Eines der «Call for Action»-Projekte war ein Hammam von Comte/Meuwly, Arnaud Eubelen und David Moser. Wie man sieht, wurde er genutzt. (Foto: Alessandro Tomarchio)

Der nächste Tag fächerte das Thema der Biennale weiter auf und brachte viel Spannendes und Unerwartetes; unter anderem auch einen «territorialen» Wechsel der Szenerie. Die Referate fanden aus Platzgründen in einer dem Institut nahe gelegenen Örtlichkeit statt. Unter den vielen Vorträgen des zweiten Tages seien an dieser Stelle besonders die «Regards Croisés» von Milica Topalovic (Professorin an der ETH Zürich) und Mirko Zardini (Architekt, Kurator und Autor) hervorgehoben. Der Beitrag von Topalovic befasste sich mit dem Thema Agrikultur und zeigte, dass «Feldarbeit» auch zu den Tätigkeits- und Denkfeldern angehender Architekt*innen gehören sollte. Insbesondere das Beispiel der Schweiz macht nämlich deutlich, wie stark sich die Landwirtschaft gewandelt hat. Bauern und Bäuerinnen machen nur drei Prozent der Bevölkerung aus. Diese Zahl wirft auch die Frage nach dem Wert beziehungsweise einer Neubewertung von ruralen Gebieten auf. Dass diese wichtig sind, steht ausser Diskussion. Stadt und Land werden zu Indikatoren einer Mentalitätsdivergenz, die sich auch im Verständnis des Bauernberufs manifestiert, der nach wie vor männlich definiert ist. Diese Denkweise ist definitiv überholt. 

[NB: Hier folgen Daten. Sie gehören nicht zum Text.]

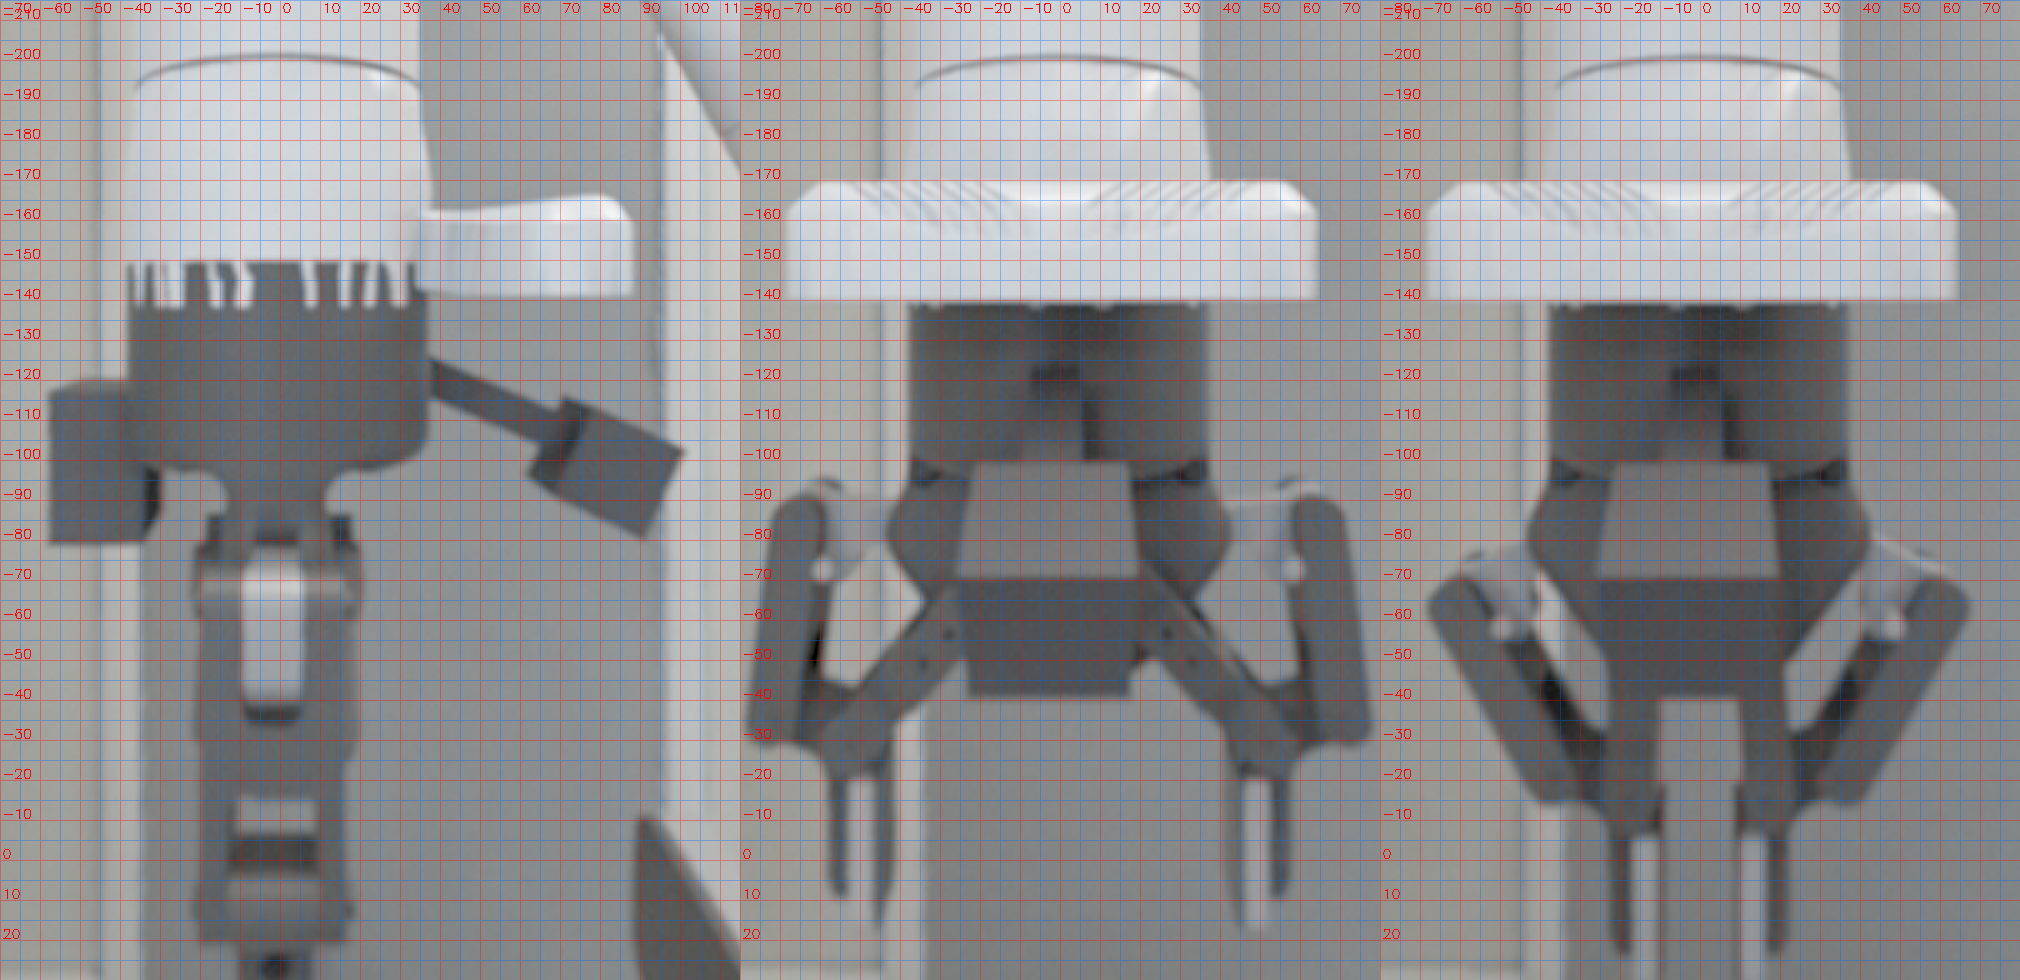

Eine mögliche Lösung der Landswirtschafts-Problematik wäre, die Agrikultur vermehrt in die Stadt zu bringen. Noch wichtiger wäre es, Boden als solchen zu schützen, auch gesetzlich. Nicht die Agrarindustrie, sondern die Agrarökologie ist unsere einzige Chance, dem Klimawandel und den damit verbundenen Herausforderungen zu begegnen. Topalovic betonte im folgenden Austausch mit Zardini den Unterschied zwischen den Verben «to fix» (flicken) und «to repair» (reparieren), wobei Letzteres eben die Idee des Sorgetragens beinhaltet. Wie das Bild der Landschaft ein Werkzeug sein kann, um Veränderung als solche zu verstehen, zeigten die brillanten Ausführungen von Mirko Zardini. Er skizzierte eine Geschichte der Krisen und verwies dabei auf die Vergesslichkeit des Menschen. Heute können wir es uns allerdings nicht mehr leisten, zurück zur Normalität zu gehen, wenn die Krise «vorbei» ist. Der Architektur komme diesbezüglich eine wichtige Aufgabe zu, glaubt er. Sie könne dazu beitragen, Probleme zu formulieren und sich auf Krisen vorzubereiten.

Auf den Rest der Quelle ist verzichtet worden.